Графиня Амелина де Круа (так звали пожилую даму) ответила глубоким, почтительным поклоном на милостивое обещание принцессы. Недаром она столько лет прожила при дворе и в совершенстве изучила придворные обычаи. Она твердо соблюдала правило, которому следуют придворные всех времен: судить и рядить, не стесняясь, в частной беседе о пороках и промахах своего государя, о нанесенных им оскорблениях и обидах, но никогда не заикаться об этом в присутствии самого короля или членов его семьи. Понятно после этого, что графиня де Круа была крайне смущена своей ошибкой, которая была причиной ее столь непочтительного отзыва о короле в присутствии его дочери. Она никогда бы не кончила рассыпаться в извинениях и выражать сожаление, если бы принцесса не остановила ее, заметив ей ласково (хотя в устах дочери французского короля это было равносильно приказанию), что она не нуждается в извинениях и не желает продолжать разговор на эту тему.
Затем принцесса с королевским достоинством опустилась в кресло и пригласила обеих дам занять места рядом с нею, что младшая исполнила с непритворной робкой почтительностью, а старшая — с деланным смирением, которое бросалось в глаза. Они продолжали свою беседу, но так тихо, что часовой не мог расслышать ни слова. Он заметил только, что принцесса гораздо больше интересовалась младшей из своих собеседниц и, несмотря на все красноречие графини Амелины, говорившей больше всех, охотнее слушала короткие и скромные ответы молодой девушки, чем высокопарные и льстивые комплименты ее почтенной родственницы.

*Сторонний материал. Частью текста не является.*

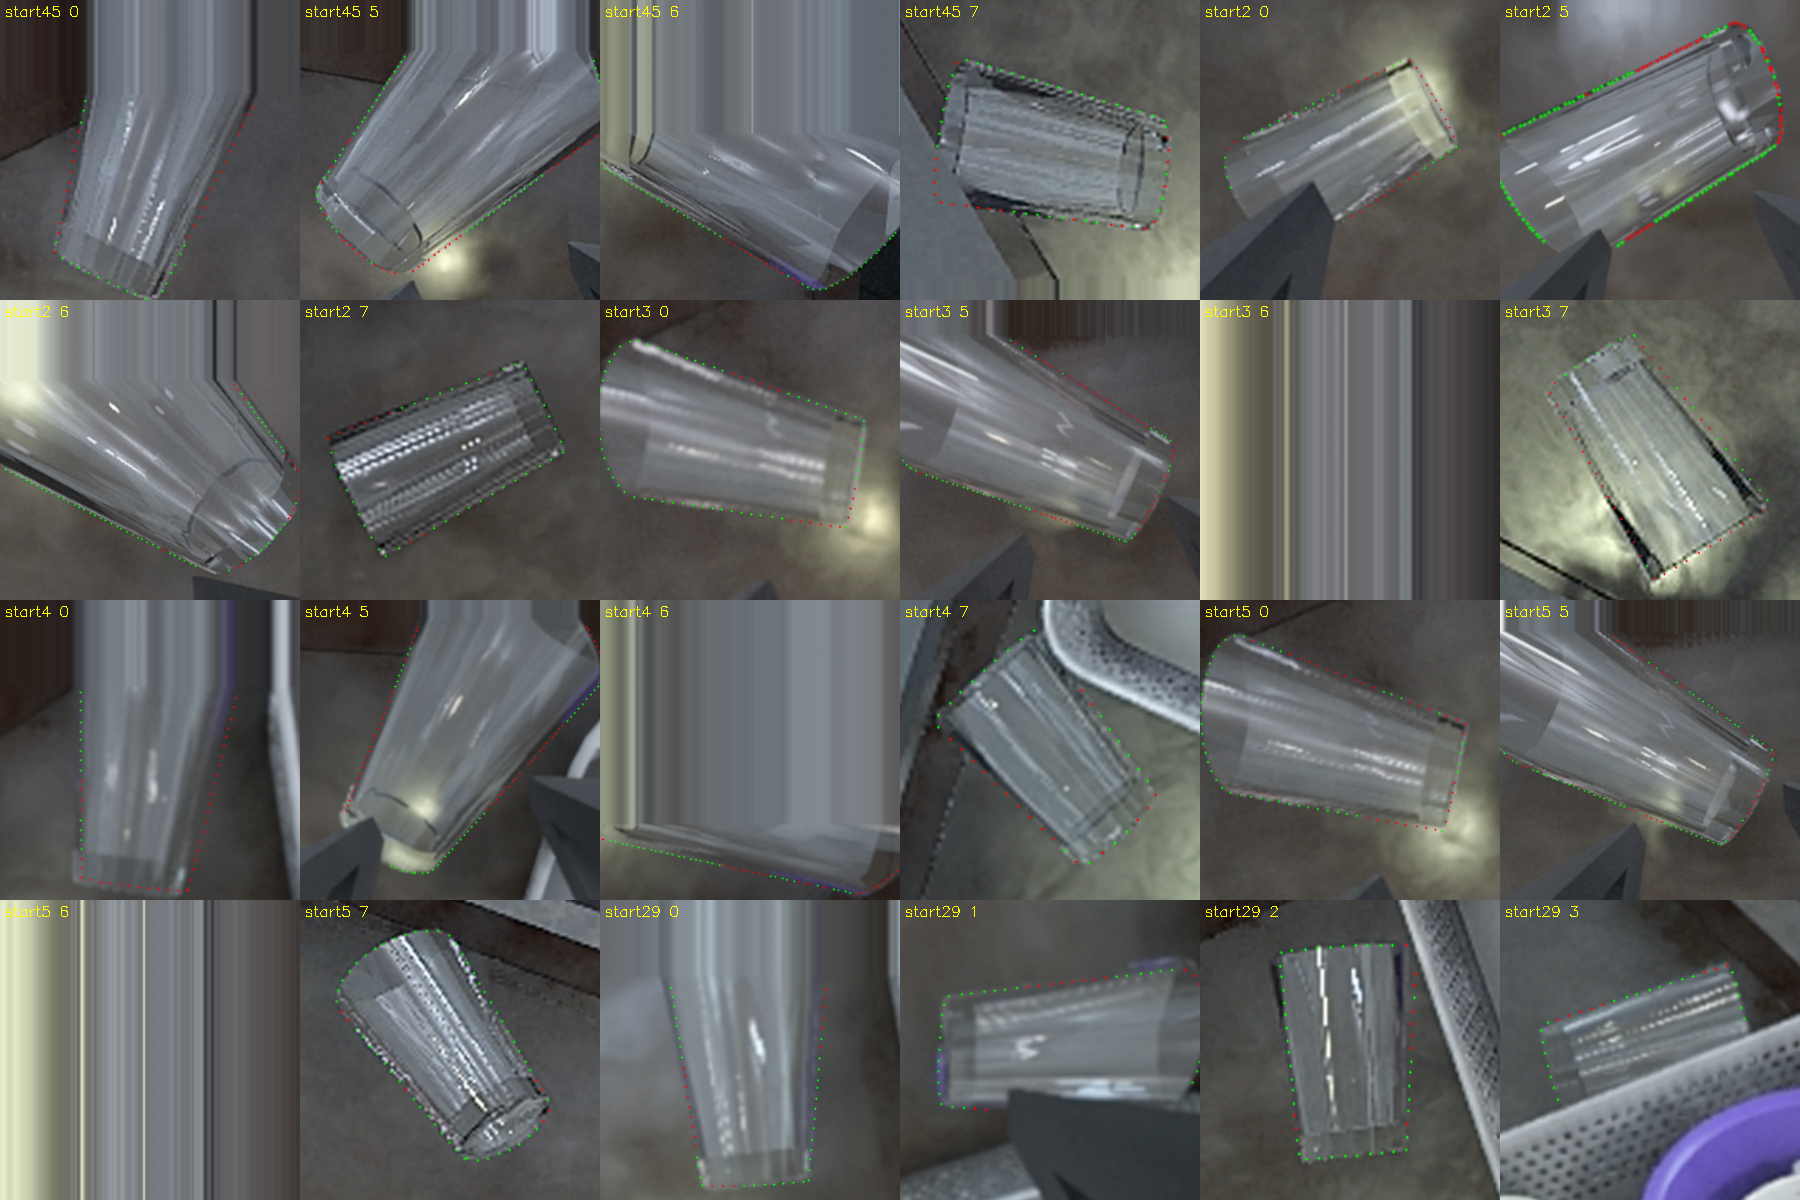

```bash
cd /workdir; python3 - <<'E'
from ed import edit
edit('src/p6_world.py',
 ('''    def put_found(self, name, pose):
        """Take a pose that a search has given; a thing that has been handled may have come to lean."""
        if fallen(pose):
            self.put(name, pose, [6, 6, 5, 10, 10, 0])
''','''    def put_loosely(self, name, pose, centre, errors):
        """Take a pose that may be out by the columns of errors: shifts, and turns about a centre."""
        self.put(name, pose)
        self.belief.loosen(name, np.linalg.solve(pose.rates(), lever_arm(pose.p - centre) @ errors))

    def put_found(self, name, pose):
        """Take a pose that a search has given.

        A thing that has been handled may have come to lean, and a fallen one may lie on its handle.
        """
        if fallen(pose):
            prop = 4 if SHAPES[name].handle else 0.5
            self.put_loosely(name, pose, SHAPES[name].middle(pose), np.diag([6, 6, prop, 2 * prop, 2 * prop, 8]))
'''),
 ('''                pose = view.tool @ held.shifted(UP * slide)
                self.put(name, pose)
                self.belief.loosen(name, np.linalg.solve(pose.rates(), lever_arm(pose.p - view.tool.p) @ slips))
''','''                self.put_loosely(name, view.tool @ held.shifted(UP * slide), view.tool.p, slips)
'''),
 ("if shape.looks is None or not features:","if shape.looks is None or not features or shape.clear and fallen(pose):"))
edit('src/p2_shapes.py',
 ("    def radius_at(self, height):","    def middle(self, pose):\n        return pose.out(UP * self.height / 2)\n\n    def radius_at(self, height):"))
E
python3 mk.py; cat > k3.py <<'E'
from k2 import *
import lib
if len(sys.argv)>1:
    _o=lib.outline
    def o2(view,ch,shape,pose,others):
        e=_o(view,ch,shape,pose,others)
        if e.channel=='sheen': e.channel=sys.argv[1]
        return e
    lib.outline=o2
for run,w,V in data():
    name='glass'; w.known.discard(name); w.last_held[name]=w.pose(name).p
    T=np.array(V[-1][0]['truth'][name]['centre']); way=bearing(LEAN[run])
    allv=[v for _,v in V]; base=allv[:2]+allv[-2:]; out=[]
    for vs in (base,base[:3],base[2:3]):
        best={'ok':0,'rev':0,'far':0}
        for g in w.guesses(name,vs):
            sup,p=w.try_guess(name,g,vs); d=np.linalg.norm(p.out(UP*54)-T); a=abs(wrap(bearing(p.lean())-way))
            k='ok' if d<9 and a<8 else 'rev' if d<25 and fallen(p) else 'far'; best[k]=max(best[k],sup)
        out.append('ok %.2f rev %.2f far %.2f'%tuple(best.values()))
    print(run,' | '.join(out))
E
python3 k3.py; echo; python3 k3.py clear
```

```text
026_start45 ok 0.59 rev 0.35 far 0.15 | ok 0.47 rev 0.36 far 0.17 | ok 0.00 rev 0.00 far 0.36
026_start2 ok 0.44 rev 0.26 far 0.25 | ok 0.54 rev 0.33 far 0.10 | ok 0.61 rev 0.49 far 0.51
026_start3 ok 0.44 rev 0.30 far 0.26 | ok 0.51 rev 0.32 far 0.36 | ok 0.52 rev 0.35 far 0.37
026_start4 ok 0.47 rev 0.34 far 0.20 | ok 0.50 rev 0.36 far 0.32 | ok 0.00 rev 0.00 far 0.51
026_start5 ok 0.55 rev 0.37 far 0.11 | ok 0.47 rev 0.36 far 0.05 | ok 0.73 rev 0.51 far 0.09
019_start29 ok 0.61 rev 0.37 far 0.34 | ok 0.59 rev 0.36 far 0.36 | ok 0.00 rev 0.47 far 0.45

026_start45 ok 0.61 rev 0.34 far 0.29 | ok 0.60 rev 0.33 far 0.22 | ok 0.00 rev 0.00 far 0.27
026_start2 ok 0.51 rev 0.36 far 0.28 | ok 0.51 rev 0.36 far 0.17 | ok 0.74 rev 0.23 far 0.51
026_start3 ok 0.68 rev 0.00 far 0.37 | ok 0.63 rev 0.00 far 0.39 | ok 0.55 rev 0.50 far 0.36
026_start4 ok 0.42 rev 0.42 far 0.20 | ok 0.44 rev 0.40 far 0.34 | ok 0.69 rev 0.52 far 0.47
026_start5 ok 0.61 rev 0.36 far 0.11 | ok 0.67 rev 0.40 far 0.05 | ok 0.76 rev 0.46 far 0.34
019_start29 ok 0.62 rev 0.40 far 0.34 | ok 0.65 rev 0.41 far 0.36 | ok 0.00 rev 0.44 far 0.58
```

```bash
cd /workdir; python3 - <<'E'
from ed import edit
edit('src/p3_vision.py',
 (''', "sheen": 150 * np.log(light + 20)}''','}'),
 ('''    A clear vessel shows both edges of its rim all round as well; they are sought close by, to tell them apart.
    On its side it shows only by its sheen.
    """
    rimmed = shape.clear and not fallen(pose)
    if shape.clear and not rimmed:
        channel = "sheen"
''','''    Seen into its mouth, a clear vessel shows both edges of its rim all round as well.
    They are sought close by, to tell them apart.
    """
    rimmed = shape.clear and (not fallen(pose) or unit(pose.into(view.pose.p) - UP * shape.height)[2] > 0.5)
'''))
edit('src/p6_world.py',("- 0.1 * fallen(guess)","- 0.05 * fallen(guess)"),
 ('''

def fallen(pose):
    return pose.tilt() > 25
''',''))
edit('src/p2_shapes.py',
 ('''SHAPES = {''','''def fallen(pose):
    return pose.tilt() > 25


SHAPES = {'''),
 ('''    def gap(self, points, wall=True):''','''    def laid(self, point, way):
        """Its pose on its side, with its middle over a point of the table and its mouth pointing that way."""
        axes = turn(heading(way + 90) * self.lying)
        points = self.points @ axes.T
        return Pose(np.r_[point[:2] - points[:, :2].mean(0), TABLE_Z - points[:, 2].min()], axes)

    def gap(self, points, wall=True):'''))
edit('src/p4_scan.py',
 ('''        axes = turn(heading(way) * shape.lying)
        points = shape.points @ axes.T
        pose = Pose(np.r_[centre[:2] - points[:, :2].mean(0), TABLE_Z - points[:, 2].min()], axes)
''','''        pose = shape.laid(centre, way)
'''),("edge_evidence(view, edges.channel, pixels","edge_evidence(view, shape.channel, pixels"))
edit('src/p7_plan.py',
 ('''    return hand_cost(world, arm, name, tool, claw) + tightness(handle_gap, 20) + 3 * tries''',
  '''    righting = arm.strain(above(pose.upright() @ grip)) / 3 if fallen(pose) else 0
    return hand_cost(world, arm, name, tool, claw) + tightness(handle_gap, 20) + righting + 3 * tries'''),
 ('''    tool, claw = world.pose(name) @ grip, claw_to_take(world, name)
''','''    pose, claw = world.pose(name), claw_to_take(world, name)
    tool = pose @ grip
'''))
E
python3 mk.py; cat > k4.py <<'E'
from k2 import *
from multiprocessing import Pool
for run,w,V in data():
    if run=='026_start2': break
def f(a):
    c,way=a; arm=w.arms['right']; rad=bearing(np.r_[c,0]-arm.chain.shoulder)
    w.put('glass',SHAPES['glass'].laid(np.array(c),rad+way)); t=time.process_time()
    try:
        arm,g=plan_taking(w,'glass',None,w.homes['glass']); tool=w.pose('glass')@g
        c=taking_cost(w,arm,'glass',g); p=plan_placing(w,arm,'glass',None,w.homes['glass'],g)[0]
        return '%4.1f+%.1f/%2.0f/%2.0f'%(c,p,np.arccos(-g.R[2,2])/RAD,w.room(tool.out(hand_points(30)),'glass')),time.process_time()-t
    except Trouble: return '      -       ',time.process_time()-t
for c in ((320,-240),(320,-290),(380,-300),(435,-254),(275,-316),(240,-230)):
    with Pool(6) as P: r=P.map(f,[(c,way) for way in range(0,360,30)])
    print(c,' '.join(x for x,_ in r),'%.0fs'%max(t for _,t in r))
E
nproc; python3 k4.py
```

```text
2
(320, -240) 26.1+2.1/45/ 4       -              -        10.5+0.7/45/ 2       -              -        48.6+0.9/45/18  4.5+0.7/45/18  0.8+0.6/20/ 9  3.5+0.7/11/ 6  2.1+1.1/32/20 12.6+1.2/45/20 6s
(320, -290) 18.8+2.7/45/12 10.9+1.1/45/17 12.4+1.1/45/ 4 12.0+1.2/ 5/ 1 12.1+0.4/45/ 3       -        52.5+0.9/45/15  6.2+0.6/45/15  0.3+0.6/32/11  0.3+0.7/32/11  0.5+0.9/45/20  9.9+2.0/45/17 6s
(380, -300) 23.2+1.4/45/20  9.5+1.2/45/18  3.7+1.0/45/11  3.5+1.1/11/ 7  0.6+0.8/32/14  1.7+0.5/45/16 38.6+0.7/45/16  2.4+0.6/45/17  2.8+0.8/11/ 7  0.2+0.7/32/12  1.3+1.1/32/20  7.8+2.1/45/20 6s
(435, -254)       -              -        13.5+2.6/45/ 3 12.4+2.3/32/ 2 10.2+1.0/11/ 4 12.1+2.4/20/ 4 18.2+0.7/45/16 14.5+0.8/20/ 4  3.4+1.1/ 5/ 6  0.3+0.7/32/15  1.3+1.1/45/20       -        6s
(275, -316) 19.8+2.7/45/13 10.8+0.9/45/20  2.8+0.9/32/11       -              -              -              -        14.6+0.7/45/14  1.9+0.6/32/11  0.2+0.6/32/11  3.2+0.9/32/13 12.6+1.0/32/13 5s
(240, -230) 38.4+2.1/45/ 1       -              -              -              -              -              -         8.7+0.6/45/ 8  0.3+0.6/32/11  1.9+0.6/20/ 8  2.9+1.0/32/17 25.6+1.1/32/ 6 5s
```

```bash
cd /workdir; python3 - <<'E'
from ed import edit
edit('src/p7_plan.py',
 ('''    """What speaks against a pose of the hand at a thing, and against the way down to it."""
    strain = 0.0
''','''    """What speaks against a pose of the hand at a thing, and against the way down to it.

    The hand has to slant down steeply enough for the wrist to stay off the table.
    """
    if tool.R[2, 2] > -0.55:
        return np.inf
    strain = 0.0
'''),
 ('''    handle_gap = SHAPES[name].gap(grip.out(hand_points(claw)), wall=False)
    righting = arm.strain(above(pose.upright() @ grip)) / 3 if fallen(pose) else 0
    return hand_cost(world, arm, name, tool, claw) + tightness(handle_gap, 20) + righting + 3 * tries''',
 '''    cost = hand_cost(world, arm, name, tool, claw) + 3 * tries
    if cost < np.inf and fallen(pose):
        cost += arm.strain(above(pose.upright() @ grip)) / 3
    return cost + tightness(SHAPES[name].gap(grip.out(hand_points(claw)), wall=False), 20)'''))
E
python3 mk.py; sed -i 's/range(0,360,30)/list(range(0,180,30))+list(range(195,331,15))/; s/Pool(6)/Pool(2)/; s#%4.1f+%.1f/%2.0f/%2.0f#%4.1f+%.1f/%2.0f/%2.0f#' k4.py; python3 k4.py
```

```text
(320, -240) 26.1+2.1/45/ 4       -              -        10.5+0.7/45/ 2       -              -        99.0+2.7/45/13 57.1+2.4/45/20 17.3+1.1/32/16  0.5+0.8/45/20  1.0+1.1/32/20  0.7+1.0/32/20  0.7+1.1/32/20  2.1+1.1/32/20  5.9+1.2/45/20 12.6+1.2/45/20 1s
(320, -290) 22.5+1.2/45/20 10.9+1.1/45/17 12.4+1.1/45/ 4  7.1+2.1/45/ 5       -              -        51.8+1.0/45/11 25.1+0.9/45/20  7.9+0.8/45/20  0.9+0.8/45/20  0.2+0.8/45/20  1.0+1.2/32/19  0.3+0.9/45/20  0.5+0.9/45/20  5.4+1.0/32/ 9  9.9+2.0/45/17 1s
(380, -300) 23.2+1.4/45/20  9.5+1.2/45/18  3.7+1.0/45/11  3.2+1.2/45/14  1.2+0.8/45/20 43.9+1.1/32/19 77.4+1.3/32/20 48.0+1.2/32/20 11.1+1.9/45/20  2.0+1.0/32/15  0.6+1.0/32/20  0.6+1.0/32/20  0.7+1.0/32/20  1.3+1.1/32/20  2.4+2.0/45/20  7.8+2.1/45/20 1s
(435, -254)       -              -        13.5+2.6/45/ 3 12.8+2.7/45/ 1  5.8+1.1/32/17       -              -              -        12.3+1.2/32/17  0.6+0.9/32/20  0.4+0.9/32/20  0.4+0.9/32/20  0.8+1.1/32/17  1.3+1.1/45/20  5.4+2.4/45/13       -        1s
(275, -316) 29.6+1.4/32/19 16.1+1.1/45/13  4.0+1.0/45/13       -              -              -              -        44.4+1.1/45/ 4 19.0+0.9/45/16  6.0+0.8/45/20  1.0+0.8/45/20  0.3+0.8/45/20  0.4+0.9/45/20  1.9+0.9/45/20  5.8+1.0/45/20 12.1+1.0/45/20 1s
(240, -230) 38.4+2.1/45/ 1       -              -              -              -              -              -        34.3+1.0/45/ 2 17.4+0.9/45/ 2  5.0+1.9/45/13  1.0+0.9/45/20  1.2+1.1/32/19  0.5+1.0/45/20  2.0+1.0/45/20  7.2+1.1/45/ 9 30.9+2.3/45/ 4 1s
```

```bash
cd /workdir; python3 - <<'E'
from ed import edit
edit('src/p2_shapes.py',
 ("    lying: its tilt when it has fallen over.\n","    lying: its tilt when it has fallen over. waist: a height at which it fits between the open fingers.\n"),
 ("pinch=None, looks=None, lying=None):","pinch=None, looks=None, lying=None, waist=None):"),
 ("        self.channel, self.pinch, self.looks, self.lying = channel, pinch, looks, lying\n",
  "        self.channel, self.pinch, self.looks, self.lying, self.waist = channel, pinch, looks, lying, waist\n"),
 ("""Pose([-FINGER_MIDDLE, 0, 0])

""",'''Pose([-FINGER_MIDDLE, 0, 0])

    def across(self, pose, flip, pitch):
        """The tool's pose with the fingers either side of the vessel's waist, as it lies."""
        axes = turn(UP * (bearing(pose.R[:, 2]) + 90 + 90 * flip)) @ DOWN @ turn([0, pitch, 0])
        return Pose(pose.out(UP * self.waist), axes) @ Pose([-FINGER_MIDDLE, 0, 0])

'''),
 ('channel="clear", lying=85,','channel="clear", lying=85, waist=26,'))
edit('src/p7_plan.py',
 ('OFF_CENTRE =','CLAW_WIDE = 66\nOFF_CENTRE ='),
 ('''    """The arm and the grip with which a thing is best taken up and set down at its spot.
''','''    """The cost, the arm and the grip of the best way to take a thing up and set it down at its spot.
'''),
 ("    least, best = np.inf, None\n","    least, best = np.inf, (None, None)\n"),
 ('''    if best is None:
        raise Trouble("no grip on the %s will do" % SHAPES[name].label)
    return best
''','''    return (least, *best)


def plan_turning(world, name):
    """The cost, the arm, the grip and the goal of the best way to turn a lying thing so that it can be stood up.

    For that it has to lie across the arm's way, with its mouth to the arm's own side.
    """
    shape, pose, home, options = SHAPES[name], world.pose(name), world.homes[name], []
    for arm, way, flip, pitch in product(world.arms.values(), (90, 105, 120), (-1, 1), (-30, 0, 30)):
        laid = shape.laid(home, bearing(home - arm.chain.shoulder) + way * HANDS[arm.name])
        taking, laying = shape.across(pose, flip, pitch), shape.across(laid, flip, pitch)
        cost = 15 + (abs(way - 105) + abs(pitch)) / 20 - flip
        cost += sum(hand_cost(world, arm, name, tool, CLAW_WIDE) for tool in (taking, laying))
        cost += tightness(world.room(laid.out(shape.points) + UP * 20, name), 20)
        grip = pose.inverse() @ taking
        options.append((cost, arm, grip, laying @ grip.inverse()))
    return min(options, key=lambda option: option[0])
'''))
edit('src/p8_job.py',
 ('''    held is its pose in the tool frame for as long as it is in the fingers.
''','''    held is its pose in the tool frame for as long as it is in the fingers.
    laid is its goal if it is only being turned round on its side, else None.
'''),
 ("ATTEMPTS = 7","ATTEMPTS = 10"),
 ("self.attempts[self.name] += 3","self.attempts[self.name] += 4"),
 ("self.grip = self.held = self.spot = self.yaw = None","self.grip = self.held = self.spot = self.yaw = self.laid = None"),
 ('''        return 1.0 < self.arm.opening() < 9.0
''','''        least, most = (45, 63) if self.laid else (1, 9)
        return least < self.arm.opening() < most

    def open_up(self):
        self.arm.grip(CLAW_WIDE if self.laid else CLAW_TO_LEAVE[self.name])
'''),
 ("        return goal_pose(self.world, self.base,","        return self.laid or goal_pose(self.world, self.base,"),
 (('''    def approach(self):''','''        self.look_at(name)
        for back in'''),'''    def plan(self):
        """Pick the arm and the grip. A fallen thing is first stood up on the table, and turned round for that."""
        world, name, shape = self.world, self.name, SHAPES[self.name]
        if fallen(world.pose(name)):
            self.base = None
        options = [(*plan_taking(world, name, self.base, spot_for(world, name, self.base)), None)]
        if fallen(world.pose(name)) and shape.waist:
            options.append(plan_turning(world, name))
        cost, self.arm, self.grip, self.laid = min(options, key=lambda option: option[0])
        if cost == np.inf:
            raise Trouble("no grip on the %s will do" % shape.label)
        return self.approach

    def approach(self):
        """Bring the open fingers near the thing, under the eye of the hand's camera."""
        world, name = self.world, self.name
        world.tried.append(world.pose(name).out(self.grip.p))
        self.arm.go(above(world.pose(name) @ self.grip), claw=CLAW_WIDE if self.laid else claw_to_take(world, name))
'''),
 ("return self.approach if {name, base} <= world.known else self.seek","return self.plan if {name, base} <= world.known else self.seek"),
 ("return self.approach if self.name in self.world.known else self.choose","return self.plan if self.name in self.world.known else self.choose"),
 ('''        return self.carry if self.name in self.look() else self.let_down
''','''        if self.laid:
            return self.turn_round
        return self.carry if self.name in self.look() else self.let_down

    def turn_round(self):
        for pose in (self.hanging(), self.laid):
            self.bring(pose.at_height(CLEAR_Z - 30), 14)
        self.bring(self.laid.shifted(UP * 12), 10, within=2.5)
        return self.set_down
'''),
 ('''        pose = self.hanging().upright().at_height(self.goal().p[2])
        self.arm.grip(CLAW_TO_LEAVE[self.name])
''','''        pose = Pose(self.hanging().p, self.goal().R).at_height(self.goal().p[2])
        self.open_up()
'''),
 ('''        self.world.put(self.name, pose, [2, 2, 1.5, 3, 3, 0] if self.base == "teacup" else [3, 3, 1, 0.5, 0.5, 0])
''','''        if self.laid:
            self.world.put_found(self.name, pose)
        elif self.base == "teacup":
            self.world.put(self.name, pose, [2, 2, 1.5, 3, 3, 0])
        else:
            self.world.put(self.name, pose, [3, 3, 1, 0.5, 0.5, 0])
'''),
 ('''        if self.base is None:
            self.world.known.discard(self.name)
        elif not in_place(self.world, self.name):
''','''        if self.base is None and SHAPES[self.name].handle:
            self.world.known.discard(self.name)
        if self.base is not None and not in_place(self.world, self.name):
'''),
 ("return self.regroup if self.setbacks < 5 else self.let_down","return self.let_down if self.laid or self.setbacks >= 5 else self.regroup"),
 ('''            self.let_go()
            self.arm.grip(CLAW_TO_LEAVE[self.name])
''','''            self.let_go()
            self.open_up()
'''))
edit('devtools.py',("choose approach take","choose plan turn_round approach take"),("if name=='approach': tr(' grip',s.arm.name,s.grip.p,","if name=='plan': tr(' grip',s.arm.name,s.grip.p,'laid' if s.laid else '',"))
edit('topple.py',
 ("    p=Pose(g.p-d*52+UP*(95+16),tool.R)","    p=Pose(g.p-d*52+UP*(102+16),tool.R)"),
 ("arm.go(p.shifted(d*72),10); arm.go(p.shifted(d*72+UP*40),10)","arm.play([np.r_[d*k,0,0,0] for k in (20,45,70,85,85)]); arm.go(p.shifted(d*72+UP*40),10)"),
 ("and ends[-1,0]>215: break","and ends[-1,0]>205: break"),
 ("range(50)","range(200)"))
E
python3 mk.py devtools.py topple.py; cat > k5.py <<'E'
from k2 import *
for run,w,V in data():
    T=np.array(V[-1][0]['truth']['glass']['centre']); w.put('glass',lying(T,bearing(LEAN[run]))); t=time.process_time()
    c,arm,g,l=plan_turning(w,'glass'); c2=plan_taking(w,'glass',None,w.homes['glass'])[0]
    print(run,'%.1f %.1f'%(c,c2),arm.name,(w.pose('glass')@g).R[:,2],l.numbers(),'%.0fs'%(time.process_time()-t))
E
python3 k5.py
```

Беседа длилась около четверти часа, когда в противоположном конце зала отворилась дверь и вошел человек, весь закутанный в длинный плащ с капюшоном. Помня приказание короля и не желая заслужить второй выговор, Квентин в один миг очутился перед пришельцем и, загородив ему дорогу, попросил его удалиться.
— По чьему приказанию? — спросил незнакомец с презрительным удивлением.
— По приказу короля, для исполнения которого я здесь поставлен, — ответил Квентин с твердостью.
— Этот приказ не может относиться к Людовику Орлеанскому, — сказал герцог, сбрасывая свой плащ.
Квентин с минуту стоял в нерешимости. Что ему делать? Мог ли он требовать повиновения от первого принца крови, который вскоре, как говорили, должен был сделаться зятем самого короля?